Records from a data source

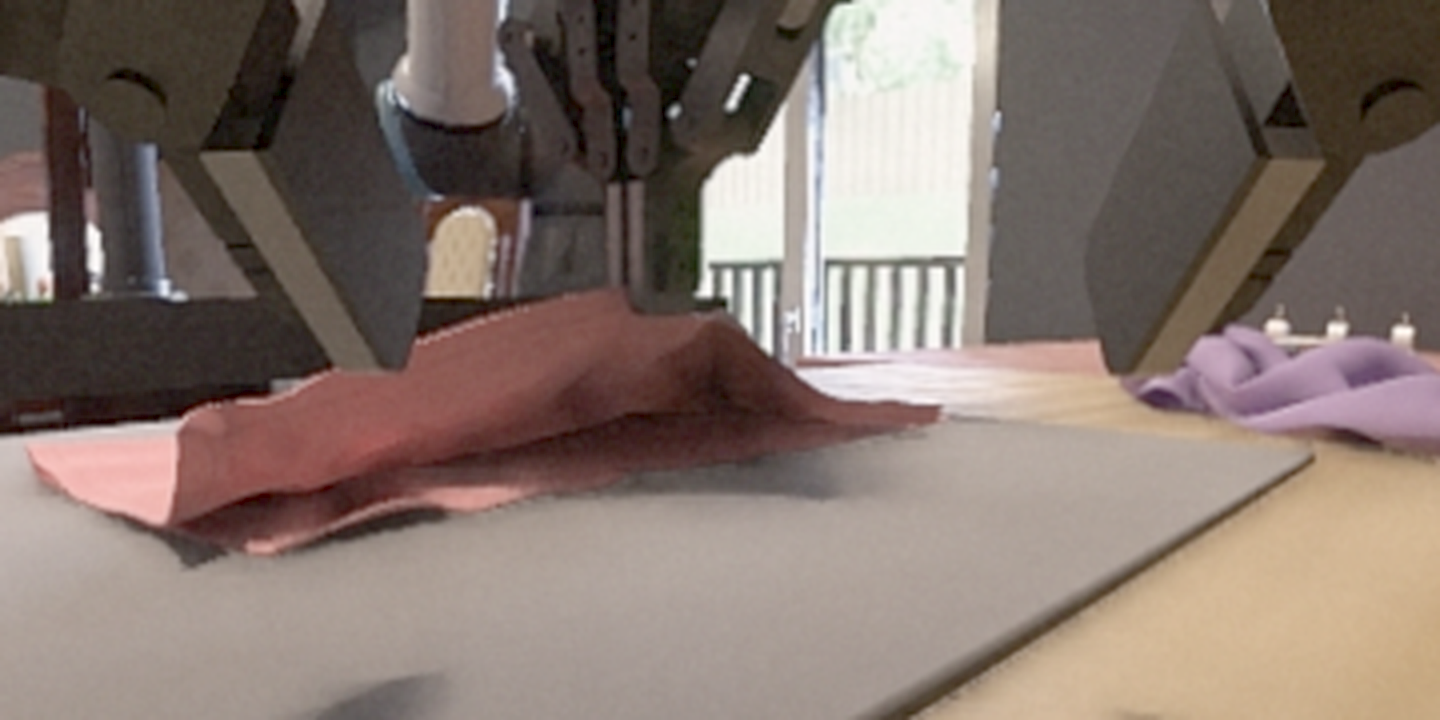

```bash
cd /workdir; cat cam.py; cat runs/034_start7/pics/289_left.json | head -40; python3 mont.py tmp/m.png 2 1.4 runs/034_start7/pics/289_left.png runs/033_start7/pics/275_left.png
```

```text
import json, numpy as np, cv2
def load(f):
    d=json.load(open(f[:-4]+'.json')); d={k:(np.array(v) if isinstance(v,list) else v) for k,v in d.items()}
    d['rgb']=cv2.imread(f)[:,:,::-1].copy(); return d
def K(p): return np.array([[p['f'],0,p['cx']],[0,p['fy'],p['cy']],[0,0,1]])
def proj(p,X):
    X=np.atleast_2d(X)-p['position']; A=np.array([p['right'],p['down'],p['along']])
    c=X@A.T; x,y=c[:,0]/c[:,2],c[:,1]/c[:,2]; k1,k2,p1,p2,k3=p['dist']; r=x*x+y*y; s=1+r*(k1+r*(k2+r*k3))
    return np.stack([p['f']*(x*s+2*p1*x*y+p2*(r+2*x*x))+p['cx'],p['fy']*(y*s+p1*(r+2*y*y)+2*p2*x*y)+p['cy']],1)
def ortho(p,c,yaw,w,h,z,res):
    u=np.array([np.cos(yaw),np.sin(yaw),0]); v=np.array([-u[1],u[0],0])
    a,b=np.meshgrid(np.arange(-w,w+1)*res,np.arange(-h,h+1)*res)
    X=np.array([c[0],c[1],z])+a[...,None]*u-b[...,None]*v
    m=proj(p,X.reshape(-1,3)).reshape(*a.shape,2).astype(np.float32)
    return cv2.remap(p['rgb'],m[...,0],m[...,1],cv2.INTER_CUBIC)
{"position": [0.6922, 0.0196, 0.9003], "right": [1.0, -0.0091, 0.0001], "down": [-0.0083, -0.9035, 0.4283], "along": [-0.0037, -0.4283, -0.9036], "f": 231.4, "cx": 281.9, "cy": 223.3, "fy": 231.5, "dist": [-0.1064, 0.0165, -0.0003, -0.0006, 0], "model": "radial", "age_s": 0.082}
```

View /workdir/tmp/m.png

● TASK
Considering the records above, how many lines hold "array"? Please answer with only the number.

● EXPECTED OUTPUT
5